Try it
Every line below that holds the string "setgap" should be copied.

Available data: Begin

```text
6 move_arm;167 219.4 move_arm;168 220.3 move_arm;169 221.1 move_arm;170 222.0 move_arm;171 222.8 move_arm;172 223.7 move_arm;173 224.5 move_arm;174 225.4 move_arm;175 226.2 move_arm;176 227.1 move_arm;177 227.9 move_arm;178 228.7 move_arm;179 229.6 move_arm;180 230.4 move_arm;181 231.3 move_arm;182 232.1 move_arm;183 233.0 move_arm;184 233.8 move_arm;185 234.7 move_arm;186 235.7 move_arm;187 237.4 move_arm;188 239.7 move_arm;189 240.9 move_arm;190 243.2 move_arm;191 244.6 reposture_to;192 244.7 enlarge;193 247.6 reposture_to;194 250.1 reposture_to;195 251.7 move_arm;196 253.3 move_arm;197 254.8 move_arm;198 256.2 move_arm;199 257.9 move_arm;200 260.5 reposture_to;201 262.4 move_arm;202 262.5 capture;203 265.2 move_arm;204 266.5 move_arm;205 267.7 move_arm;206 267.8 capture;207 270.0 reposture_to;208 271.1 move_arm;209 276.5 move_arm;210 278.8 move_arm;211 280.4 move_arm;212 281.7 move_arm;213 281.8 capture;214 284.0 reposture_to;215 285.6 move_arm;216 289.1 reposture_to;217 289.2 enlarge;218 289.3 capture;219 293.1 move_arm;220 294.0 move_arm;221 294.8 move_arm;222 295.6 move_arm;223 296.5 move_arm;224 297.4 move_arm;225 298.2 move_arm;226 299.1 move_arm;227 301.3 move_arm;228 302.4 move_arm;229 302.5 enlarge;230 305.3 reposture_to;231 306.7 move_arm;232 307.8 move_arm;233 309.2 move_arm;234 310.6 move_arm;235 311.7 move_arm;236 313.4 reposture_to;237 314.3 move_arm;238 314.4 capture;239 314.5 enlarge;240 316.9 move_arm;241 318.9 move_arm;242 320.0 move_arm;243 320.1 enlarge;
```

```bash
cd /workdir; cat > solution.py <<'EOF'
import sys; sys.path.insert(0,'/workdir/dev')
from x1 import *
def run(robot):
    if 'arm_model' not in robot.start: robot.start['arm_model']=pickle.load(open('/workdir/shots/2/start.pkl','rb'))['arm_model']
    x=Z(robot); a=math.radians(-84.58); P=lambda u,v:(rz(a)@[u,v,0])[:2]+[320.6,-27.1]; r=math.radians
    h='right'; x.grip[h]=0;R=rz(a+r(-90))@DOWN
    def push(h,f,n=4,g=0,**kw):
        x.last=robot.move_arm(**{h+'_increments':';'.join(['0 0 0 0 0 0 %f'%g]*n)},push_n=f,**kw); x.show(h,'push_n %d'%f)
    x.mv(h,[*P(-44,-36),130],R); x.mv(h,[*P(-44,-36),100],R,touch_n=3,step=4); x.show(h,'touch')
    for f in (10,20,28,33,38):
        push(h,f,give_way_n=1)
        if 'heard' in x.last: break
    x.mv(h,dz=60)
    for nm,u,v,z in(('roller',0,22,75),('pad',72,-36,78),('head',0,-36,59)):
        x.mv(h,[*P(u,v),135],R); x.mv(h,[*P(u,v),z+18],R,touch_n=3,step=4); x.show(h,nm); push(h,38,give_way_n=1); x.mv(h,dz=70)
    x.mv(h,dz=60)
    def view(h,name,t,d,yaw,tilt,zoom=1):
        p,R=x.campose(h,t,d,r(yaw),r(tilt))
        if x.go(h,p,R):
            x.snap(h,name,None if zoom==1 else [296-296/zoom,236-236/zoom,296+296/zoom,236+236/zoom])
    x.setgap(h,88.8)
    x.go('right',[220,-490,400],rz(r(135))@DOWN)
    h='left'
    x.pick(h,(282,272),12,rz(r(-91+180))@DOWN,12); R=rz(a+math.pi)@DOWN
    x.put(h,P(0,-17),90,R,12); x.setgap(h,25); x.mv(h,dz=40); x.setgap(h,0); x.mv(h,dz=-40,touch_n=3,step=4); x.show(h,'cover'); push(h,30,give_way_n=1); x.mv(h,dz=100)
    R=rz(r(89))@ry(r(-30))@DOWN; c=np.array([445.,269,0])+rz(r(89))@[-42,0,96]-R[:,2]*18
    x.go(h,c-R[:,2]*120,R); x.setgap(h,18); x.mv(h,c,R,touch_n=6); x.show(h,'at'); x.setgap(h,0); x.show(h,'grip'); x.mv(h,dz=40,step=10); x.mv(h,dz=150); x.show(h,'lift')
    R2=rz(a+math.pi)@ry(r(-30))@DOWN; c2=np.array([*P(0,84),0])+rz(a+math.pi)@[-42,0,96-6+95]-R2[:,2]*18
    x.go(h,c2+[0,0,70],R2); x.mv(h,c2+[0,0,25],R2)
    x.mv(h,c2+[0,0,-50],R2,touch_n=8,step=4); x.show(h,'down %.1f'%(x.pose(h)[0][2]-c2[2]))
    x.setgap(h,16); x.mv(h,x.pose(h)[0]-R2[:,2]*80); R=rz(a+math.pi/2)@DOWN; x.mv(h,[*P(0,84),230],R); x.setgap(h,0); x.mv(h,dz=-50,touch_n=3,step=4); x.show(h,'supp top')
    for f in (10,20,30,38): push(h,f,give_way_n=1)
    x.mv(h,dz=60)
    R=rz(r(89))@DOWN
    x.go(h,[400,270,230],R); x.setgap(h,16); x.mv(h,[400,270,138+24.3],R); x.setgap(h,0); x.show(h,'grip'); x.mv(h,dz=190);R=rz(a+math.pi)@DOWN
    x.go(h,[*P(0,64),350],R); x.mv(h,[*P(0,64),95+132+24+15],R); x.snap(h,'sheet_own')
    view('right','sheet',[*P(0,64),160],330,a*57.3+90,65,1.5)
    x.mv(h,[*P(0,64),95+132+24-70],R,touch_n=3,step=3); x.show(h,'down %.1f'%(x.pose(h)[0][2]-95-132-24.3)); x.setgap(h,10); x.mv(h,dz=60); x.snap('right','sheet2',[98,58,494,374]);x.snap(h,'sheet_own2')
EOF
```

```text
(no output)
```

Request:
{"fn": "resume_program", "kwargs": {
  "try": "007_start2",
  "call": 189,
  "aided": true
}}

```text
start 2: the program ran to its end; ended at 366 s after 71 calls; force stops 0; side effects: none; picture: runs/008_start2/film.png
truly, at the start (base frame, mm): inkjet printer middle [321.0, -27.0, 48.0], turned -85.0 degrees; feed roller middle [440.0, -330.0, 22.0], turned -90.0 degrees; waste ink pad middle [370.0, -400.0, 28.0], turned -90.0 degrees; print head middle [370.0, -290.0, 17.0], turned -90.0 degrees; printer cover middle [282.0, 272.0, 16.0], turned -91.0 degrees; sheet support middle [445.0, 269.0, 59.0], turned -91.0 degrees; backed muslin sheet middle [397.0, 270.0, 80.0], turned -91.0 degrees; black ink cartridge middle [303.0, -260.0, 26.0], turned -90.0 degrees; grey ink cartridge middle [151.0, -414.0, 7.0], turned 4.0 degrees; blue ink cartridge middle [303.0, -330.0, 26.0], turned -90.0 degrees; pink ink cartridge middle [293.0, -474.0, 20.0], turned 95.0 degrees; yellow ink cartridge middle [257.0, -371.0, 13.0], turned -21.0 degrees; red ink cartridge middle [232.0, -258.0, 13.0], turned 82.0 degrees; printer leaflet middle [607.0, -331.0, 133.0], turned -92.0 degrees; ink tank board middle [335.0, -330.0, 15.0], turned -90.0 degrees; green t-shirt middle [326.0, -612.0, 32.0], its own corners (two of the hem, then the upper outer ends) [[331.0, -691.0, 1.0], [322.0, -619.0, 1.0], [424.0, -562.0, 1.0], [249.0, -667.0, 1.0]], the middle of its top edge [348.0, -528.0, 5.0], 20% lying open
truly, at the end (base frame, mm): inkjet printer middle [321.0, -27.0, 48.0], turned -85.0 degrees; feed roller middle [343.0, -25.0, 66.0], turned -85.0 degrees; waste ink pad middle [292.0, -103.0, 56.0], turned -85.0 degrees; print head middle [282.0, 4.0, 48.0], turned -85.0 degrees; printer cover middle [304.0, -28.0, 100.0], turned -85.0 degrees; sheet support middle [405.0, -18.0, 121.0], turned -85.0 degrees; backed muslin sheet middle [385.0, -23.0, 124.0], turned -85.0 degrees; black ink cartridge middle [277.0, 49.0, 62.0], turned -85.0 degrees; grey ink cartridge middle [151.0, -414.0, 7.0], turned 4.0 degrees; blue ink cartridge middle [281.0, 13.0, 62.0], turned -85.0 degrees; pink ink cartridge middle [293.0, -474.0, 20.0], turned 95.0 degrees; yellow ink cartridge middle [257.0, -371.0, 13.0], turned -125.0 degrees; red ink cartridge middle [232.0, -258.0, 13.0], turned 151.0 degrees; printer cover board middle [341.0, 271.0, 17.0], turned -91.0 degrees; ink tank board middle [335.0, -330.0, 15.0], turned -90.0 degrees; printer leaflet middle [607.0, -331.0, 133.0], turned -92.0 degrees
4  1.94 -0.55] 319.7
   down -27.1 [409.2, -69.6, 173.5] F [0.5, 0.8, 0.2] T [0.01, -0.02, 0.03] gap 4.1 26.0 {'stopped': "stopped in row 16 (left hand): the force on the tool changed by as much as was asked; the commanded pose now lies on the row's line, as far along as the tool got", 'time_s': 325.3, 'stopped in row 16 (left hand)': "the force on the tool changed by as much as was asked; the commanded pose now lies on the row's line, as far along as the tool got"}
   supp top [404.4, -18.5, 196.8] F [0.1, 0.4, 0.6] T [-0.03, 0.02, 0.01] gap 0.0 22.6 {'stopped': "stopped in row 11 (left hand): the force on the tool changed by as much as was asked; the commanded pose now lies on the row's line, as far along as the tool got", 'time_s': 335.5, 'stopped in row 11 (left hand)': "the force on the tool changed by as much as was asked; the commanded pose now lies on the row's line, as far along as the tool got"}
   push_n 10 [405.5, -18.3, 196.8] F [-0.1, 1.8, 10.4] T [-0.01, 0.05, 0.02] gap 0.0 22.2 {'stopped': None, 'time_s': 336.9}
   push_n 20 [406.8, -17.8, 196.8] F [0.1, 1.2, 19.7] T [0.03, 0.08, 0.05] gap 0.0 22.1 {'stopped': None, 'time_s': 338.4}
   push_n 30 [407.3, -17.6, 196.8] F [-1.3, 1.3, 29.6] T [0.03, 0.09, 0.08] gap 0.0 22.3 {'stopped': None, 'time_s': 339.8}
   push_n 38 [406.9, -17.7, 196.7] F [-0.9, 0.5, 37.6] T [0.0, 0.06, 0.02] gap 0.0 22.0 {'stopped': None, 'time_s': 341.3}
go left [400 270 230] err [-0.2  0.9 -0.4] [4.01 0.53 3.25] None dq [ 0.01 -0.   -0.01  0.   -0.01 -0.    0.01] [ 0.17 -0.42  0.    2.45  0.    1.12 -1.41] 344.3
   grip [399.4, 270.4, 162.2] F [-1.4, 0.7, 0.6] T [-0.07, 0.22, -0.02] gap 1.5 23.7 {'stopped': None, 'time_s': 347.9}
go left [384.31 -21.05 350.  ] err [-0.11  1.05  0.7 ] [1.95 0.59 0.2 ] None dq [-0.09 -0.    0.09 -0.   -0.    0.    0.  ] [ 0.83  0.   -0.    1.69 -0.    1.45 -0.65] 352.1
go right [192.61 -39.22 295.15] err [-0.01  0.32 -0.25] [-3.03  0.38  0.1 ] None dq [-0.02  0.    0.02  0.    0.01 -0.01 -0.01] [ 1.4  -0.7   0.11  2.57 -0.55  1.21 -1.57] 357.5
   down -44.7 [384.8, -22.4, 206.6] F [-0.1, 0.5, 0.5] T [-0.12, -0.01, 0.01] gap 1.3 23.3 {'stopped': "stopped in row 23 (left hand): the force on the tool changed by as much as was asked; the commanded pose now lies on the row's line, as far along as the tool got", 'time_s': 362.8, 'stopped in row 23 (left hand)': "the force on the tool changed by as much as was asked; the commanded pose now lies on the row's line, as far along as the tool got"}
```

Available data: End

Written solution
    x.setgap(h,88.8)
    x.put(h,P(0,-17),90,R,12); x.setgap(h,25); x.mv(h,dz=40); x.setgap(h,0); x.mv(h,dz=-40,touch_n=3,step=4); x.show(h,'cover'); push(h,30,give_way_n=1); x.mv(h,dz=100)
    x.go(h,c-R[:,2]*120,R); x.setgap(h,18); x.mv(h,c,R,touch_n=6); x.show(h,'at'); x.setgap(h,0); x.show(h,'grip'); x.mv(h,dz=40,step=10); x.mv(h,dz=150); x.show(h,'lift')
    x.setgap(h,16); x.mv(h,x.pose(h)[0]-R2[:,2]*80); R=rz(a+math.pi/2)@DOWN; x.mv(h,[*P(0,84),230],R); x.setgap(h,0); x.mv(h,dz=-50,touch_n=3,step=4); x.show(h,'supp top')
    x.go(h,[400,270,230],R); x.setgap(h,16); x.mv(h,[400,270,138+24.3],R); x.setgap(h,0); x.show(h,'grip'); x.mv(h,dz=190);R=rz(a+math.pi)@DOWN
    x.mv(h,[*P(0,64),95+132+24-70],R,touch_n=3,step=3); x.show(h,'down %.1f'%(x.pose(h)[0][2]-95-132-24.3)); x.setgap(h,10); x.mv(h,dz=60); x.snap('right','sheet2',[98,58,494,374]);x.snap(h,'sheet_own2')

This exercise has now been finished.